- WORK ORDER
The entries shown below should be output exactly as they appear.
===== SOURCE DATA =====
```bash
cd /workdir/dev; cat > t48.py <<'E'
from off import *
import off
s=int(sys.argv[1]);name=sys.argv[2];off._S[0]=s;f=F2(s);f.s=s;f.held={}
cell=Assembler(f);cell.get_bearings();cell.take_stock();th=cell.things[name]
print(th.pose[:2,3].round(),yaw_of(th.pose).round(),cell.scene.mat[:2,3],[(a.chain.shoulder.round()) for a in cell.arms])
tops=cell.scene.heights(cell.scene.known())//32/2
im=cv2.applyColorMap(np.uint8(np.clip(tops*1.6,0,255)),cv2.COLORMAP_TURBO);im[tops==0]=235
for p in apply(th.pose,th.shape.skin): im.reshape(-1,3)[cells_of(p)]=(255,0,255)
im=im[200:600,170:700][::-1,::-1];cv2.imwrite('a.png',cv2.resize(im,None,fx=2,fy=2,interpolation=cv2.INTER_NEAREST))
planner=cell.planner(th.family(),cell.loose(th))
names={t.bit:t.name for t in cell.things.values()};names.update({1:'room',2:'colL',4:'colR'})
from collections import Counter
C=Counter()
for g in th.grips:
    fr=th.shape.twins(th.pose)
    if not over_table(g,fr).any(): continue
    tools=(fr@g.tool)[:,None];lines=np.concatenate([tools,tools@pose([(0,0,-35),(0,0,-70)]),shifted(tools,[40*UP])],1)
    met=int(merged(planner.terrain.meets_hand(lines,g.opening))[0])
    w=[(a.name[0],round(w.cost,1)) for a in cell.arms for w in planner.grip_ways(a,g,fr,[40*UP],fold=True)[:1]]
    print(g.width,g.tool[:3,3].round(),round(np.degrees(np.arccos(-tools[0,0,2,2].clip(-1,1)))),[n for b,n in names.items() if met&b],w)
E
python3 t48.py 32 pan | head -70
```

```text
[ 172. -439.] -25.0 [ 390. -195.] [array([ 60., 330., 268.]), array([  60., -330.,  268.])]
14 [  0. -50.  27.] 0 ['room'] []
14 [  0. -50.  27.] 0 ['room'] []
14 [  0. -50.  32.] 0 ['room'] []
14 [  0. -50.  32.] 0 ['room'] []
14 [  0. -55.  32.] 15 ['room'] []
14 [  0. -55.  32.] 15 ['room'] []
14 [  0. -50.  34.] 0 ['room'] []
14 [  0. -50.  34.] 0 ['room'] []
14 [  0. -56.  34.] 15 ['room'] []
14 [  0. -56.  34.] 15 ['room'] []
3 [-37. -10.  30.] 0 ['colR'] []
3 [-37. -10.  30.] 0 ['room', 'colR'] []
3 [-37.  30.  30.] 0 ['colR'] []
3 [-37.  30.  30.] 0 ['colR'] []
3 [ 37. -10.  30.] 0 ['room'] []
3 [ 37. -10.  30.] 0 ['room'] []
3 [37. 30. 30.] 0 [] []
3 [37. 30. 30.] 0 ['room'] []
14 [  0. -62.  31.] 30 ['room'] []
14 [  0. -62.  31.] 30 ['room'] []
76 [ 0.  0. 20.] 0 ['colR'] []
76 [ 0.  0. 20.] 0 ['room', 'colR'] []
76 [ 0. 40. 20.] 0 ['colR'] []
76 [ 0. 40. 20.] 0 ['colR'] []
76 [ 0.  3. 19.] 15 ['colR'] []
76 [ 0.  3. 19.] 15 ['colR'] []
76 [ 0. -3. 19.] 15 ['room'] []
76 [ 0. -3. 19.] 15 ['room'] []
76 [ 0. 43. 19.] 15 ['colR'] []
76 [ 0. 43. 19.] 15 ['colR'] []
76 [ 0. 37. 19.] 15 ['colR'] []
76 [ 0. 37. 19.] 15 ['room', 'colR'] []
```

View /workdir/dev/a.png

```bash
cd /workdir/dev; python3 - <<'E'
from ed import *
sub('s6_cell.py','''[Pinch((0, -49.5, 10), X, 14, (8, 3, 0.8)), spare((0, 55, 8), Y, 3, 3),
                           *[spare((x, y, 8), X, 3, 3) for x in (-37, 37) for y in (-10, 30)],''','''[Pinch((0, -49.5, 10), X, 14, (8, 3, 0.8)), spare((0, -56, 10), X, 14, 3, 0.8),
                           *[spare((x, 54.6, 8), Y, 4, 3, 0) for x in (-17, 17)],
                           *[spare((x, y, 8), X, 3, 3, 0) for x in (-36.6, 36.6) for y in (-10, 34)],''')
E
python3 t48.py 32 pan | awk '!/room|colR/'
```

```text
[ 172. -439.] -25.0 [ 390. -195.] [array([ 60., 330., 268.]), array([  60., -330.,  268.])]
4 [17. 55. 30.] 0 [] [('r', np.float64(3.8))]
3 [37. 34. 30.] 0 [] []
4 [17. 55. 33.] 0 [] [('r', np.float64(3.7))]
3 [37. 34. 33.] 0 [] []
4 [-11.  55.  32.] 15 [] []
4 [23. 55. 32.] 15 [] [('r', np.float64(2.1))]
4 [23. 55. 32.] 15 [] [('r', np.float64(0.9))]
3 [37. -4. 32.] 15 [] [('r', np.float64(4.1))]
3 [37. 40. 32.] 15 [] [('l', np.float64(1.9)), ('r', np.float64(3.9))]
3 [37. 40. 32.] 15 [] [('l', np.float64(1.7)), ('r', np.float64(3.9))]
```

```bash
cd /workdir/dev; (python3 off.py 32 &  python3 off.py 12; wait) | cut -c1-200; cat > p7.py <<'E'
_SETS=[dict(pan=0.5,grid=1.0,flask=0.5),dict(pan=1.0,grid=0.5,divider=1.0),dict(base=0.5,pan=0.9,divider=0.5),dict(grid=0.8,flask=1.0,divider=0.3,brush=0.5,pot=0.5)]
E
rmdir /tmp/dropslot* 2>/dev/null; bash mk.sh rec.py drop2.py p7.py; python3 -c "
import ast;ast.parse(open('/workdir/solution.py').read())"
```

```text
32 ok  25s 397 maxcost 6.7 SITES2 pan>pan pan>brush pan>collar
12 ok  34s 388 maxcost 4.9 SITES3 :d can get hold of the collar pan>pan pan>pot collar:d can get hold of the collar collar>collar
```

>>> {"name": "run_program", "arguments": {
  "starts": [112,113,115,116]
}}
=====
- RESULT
```bash
cd /workdir/dev; cat > t48.py <<'E'
from off import *
import off
s=int(sys.argv[1]);name=sys.argv[2];off._S[0]=s;f=F2(s);f.s=s;f.held={}
cell=Assembler(f);cell.get_bearings();cell.take_stock();th=cell.things[name]
print(th.pose[:2,3].round(),yaw_of(th.pose).round(),cell.scene.mat[:2,3],[(a.chain.shoulder.round()) for a in cell.arms])
tops=cell.scene.heights(cell.scene.known())//32/2
im=cv2.applyColorMap(np.uint8(np.clip(tops*1.6,0,255)),cv2.COLORMAP_TURBO);im[tops==0]=235
for p in apply(th.pose,th.shape.skin): im.reshape(-1,3)[cells_of(p)]=(255,0,255)
im=im[200:600,170:700][::-1,::-1];cv2.imwrite('a.png',cv2.resize(im,None,fx=2,fy=2,interpolation=cv2.INTER_NEAREST))
planner=cell.planner(th.family(),cell.loose(th))
names={t.bit:t.name for t in cell.things.values()};names.update({1:'room',2:'colL',4:'colR'})
from collections import Counter
C=Counter()
for g in th.grips:
    fr=th.shape.twins(th.pose)
    if not over_table(g,fr).any(): continue
    tools=(fr@g.tool)[:,None];lines=np.concatenate([tools,tools@pose([(0,0,-35),(0,0,-70)]),shifted(tools,[40*UP])],1)
    met=int(merged(planner.terrain.meets_hand(lines,g.opening))[0])
    w=[(a.name[0],round(w.cost,1)) for a in cell.arms for w in planner.grip_ways(a,g,fr,[40*UP],fold=True)[:1]]
    print(g.width,g.tool[:3,3].round(),round(np.degrees(np.arccos(-tools[0,0,2,2].clip(-1,1)))),[n for b,n in names.items() if met&b],w)
E
python3 t48.py 32 pan | head -70
```

```text
[ 172. -439.] -25.0 [ 390. -195.] [array([ 60., 330., 268.]), array([  60., -330.,  268.])]
14 [  0. -50.  27.] 0 ['room'] []
14 [  0. -50.  27.] 0 ['room'] []
14 [  0. -50.  32.] 0 ['room'] []
14 [  0. -50.  32.] 0 ['room'] []
14 [  0. -55.  32.] 15 ['room'] []
14 [  0. -55.  32.] 15 ['room'] []
14 [  0. -50.  34.] 0 ['room'] []
14 [  0. -50.  34.] 0 ['room'] []
14 [  0. -56.  34.] 15 ['room'] []
14 [  0. -56.  34.] 15 ['room'] []
3 [-37. -10.  30.] 0 ['colR'] []
3 [-37. -10.  30.] 0 ['room', 'colR'] []
3 [-37.  30.  30.] 0 ['colR'] []
3 [-37.  30.  30.] 0 ['colR'] []
3 [ 37. -10.  30.] 0 ['room'] []
3 [ 37. -10.  30.] 0 ['room'] []
3 [37. 30. 30.] 0 [] []
3 [37. 30. 30.] 0 ['room'] []
14 [  0. -62.  31.] 30 ['room'] []
14 [  0. -62.  31.] 30 ['room'] []
76 [ 0.  0. 20.] 0 ['colR'] []
76 [ 0.  0. 20.] 0 ['room', 'colR'] []
76 [ 0. 40. 20.] 0 ['colR'] []
76 [ 0. 40. 20.] 0 ['colR'] []
76 [ 0.  3. 19.] 15 ['colR'] []
76 [ 0.  3. 19.] 15 ['colR'] []
76 [ 0. -3. 19.] 15 ['room'] []
76 [ 0. -3. 19.] 15 ['room'] []
76 [ 0. 43. 19.] 15 ['colR'] []
76 [ 0. 43. 19.] 15 ['colR'] []
76 [ 0. 37. 19.] 15 ['colR'] []
76 [ 0. 37. 19.] 15 ['room', 'colR'] []
```

View /workdir/dev/a.png

```bash
cd /workdir/dev; python3 - <<'E'
from ed import *
sub('s6_cell.py','''[Pinch((0, -49.5, 10), X, 14, (8, 3, 0.8)), spare((0, 55, 8), Y, 3, 3),
                           *[spare((x, y, 8), X, 3, 3) for x in (-37, 37) for y in (-10, 30)],''','''[Pinch((0, -49.5, 10), X, 14, (8, 3, 0.8)), spare((0, -56, 10), X, 14, 3, 0.8),
                           *[spare((x, 54.6, 8), Y, 4, 3, 0) for x in (-17, 17)],
                           *[spare((x, y, 8), X, 3, 3, 0) for x in (-36.6, 36.6) for y in (-10, 34)],''')
E
python3 t48.py 32 pan | awk '!/room|colR/'
```

```text
[ 172. -439.] -25.0 [ 390. -195.] [array([ 60., 330., 268.]), array([  60., -330.,  268.])]
4 [17. 55. 30.] 0 [] [('r', np.float64(3.8))]
3 [37. 34. 30.] 0 [] []
4 [17. 55. 33.] 0 [] [('r', np.float64(3.7))]
3 [37. 34. 33.] 0 [] []
4 [-11.  55.  32.] 15 [] []
4 [23. 55. 32.] 15 [] [('r', np.float64(2.1))]
4 [23. 55. 32.] 15 [] [('r', np.float64(0.9))]
3 [37. -4. 32.] 15 [] [('r', np.float64(4.1))]
3 [37. 40. 32.] 15 [] [('l', np.float64(1.9)), ('r', np.float64(3.9))]
3 [37. 40. 32.] 15 [] [('l', np.float64(1.7)), ('r', np.float64(3.9))]
```

```bash
cd /workdir/dev; (python3 off.py 32 &  python3 off.py 12; wait) | cut -c1-200; cat > p7.py <<'E'
_SETS=[dict(pan=0.5,grid=1.0,flask=0.5),dict(pan=1.0,grid=0.5,divider=1.0),dict(base=0.5,pan=0.9,divider=0.5),dict(grid=0.8,flask=1.0,divider=0.3,brush=0.5,pot=0.5)]
E
rmdir /tmp/dropslot* 2>/dev/null; bash mk.sh rec.py drop2.py p7.py; python3 -c "
import ast;ast.parse(open('/workdir/solution.py').read())"
```

```text
32 ok  25s 397 maxcost 6.7 SITES2 pan>pan pan>brush pan>collar
12 ok  34s 388 maxcost 4.9 SITES3 :d can get hold of the collar pan>pan pan>pot collar:d can get hold of the collar collar>collar
```

>>> {"name": "run_program", "arguments": {
  "starts": [112,113,115,116]
}}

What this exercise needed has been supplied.